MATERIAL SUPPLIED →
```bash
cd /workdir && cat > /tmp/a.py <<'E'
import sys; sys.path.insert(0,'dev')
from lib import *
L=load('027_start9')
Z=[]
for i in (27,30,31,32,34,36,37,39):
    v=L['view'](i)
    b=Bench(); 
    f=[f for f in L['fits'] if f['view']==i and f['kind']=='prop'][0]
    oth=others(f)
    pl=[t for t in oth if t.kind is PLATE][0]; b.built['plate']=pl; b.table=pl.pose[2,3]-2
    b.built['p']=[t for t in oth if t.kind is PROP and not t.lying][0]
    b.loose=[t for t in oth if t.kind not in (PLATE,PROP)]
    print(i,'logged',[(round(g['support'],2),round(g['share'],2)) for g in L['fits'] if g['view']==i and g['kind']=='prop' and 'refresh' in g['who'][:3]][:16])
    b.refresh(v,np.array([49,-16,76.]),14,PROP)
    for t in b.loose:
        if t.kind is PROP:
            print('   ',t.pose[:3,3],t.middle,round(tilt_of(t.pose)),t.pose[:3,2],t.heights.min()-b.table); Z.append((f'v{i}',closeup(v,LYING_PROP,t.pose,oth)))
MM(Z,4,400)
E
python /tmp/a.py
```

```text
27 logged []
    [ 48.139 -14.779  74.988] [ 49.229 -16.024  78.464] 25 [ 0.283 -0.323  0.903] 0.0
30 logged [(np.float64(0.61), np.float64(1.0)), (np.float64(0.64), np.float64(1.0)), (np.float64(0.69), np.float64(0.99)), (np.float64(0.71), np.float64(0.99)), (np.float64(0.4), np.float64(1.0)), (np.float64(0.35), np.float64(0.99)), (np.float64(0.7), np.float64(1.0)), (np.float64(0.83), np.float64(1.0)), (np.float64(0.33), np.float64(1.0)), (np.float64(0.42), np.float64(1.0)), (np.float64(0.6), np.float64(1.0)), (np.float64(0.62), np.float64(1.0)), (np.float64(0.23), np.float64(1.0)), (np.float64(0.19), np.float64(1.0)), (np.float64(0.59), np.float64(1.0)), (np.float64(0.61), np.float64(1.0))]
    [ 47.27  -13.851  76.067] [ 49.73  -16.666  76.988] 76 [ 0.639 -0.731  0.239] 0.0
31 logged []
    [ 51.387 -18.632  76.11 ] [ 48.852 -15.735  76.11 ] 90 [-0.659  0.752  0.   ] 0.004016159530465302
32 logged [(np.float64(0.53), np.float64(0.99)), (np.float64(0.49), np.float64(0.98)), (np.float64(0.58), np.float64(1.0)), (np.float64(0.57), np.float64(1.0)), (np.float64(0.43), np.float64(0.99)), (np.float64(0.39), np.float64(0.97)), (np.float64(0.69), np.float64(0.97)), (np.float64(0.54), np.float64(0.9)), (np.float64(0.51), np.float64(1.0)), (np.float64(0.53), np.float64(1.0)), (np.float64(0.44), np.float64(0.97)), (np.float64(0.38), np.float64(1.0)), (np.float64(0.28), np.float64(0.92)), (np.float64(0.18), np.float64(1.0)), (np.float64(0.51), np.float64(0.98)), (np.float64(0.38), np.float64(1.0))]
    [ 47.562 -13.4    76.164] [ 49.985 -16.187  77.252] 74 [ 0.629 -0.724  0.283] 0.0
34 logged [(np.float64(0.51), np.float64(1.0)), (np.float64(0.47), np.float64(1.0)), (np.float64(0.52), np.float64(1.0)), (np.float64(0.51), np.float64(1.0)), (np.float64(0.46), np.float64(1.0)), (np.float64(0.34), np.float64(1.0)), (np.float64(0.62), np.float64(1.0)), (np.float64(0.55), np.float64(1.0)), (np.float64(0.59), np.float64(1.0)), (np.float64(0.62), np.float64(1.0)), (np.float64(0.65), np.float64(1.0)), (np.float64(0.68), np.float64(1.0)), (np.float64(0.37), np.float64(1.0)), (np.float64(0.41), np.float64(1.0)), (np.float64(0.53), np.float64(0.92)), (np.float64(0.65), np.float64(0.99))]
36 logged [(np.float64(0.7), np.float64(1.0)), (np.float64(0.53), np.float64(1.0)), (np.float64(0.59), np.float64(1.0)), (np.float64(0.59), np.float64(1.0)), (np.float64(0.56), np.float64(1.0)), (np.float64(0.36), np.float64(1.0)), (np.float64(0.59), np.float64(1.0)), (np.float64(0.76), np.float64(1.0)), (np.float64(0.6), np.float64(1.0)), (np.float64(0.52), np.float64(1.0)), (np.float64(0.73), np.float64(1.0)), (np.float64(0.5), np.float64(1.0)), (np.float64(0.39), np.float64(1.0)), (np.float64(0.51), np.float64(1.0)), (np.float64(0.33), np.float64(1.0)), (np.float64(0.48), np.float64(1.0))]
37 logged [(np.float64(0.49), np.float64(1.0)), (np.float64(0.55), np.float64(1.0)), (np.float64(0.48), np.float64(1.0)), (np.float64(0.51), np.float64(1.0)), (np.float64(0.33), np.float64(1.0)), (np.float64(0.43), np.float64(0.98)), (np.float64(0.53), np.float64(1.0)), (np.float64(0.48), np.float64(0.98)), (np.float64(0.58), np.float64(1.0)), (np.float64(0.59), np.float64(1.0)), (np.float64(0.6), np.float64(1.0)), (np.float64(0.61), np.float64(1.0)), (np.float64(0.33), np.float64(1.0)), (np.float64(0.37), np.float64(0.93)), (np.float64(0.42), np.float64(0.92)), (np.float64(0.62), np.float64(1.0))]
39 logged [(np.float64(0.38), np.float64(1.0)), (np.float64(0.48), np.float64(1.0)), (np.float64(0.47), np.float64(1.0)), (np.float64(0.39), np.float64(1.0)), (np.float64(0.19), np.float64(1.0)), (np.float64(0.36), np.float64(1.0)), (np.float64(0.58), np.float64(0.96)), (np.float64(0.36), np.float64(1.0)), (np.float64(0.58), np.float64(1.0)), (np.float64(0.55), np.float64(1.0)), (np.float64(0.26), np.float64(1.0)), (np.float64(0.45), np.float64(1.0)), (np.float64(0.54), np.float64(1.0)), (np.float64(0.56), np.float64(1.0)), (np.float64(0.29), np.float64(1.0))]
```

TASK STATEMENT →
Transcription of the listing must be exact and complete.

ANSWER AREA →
```bash
cd /workdir && cat > /tmp/a.py <<'E'
import sys; sys.path.insert(0,'dev')
from lib import *
L=load('027_start9')
Z=[]
for i in (27,30,31,32,34,36,37,39):
    v=L['view'](i)
    b=Bench(); 
    f=[f for f in L['fits'] if f['view']==i and f['kind']=='prop'][0]
    oth=others(f)
    pl=[t for t in oth if t.kind is PLATE][0]; b.built['plate']=pl; b.table=pl.pose[2,3]-2
    b.built['p']=[t for t in oth if t.kind is PROP and not t.lying][0]
    b.loose=[t for t in oth if t.kind not in (PLATE,PROP)]
    print(i,'logged',[(round(g['support'],2),round(g['share'],2)) for g in L['fits'] if g['view']==i and g['kind']=='prop' and 'refresh' in g['who'][:3]][:16])
    b.refresh(v,np.array([49,-16,76.]),14,PROP)
    for t in b.loose:
        if t.kind is PROP:
            print('   ',t.pose[:3,3],t.middle,round(tilt_of(t.pose)),t.pose[:3,2],t.heights.min()-b.table); Z.append((f'v{i}',closeup(v,LYING_PROP,t.pose,oth)))
MM(Z,4,400)
E
python /tmp/a.py
```

```text
27 logged []
    [ 48.139 -14.779  74.988] [ 49.229 -16.024  78.464] 25 [ 0.283 -0.323  0.903] 0.0
30 logged [(np.float64(0.61), np.float64(1.0)), (np.float64(0.64), np.float64(1.0)), (np.float64(0.69), np.float64(0.99)), (np.float64(0.71), np.float64(0.99)), (np.float64(0.4), np.float64(1.0)), (np.float64(0.35), np.float64(0.99)), (np.float64(0.7), np.float64(1.0)), (np.float64(0.83), np.float64(1.0)), (np.float64(0.33), np.float64(1.0)), (np.float64(0.42), np.float64(1.0)), (np.float64(0.6), np.float64(1.0)), (np.float64(0.62), np.float64(1.0)), (np.float64(0.23), np.float64(1.0)), (np.float64(0.19), np.float64(1.0)), (np.float64(0.59), np.float64(1.0)), (np.float64(0.61), np.float64(1.0))]
    [ 47.27  -13.851  76.067] [ 49.73  -16.666  76.988] 76 [ 0.639 -0.731  0.239] 0.0
31 logged []
    [ 51.387 -18.632  76.11 ] [ 48.852 -15.735  76.11 ] 90 [-0.659  0.752  0.   ] 0.004016159530465302
32 logged [(np.float64(0.53), np.float64(0.99)), (np.float64(0.49), np.float64(0.98)), (np.float64(0.58), np.float64(1.0)), (np.float64(0.57), np.float64(1.0)), (np.float64(0.43), np.float64(0.99)), (np.float64(0.39), np.float64(0.97)), (np.float64(0.69), np.float64(0.97)), (np.float64(0.54), np.float64(0.9)), (np.float64(0.51), np.float64(1.0)), (np.float64(0.53), np.float64(1.0)), (np.float64(0.44), np.float64(0.97)), (np.float64(0.38), np.float64(1.0)), (np.float64(0.28), np.float64(0.92)), (np.float64(0.18), np.float64(1.0)), (np.float64(0.51), np.float64(0.98)), (np.float64(0.38), np.float64(1.0))]
    [ 47.562 -13.4    76.164] [ 49.985 -16.187  77.252] 74 [ 0.629 -0.724  0.283] 0.0
34 logged [(np.float64(0.51), np.float64(1.0)), (np.float64(0.47), np.float64(1.0)), (np.float64(0.52), np.float64(1.0)), (np.float64(0.51), np.float64(1.0)), (np.float64(0.46), np.float64(1.0)), (np.float64(0.34), np.float64(1.0)), (np.float64(0.62), np.float64(1.0)), (np.float64(0.55), np.float64(1.0)), (np.float64(0.59), np.float64(1.0)), (np.float64(0.62), np.float64(1.0)), (np.float64(0.65), np.float64(1.0)), (np.float64(0.68), np.float64(1.0)), (np.float64(0.37), np.float64(1.0)), (np.float64(0.41), np.float64(1.0)), (np.float64(0.53), np.float64(0.92)), (np.float64(0.65), np.float64(0.99))]
36 logged [(np.float64(0.7), np.float64(1.0)), (np.float64(0.53), np.float64(1.0)), (np.float64(0.59), np.float64(1.0)), (np.float64(0.59), np.float64(1.0)), (np.float64(0.56), np.float64(1.0)), (np.float64(0.36), np.float64(1.0)), (np.float64(0.59), np.float64(1.0)), (np.float64(0.76), np.float64(1.0)), (np.float64(0.6), np.float64(1.0)), (np.float64(0.52), np.float64(1.0)), (np.float64(0.73), np.float64(1.0)), (np.float64(0.5), np.float64(1.0)), (np.float64(0.39), np.float64(1.0)), (np.float64(0.51), np.float64(1.0)), (np.float64(0.33), np.float64(1.0)), (np.float64(0.48), np.float64(1.0))]
37 logged [(np.float64(0.49), np.float64(1.0)), (np.float64(0.55), np.float64(1.0)), (np.float64(0.48), np.float64(1.0)), (np.float64(0.51), np.float64(1.0)), (np.float64(0.33), np.float64(1.0)), (np.float64(0.43), np.float64(0.98)), (np.float64(0.53), np.float64(1.0)), (np.float64(0.48), np.float64(0.98)), (np.float64(0.58), np.float64(1.0)), (np.float64(0.59), np.float64(1.0)), (np.float64(0.6), np.float64(1.0)), (np.float64(0.61), np.float64(1.0)), (np.float64(0.33), np.float64(1.0)), (np.float64(0.37), np.float64(0.93)), (np.float64(0.42), np.float64(0.92)), (np.float64(0.62), np.float64(1.0))]
39 logged [(np.float64(0.38), np.float64(1.0)), (np.float64(0.48), np.float64(1.0)), (np.float64(0.47), np.float64(1.0)), (np.float64(0.39), np.float64(1.0)), (np.float64(0.19), np.float64(1.0)), (np.float64(0.36), np.float64(1.0)), (np.float64(0.58), np.float64(0.96)), (np.float64(0.36), np.float64(1.0)), (np.float64(0.58), np.float64(1.0)), (np.float64(0.55), np.float64(1.0)), (np.float64(0.26), np.float64(1.0)), (np.float64(0.45), np.float64(1.0)), (np.float64(0.54), np.float64(1.0)), (np.float64(0.56), np.float64(1.0)), (np.float64(0.29), np.float64(1.0))]
```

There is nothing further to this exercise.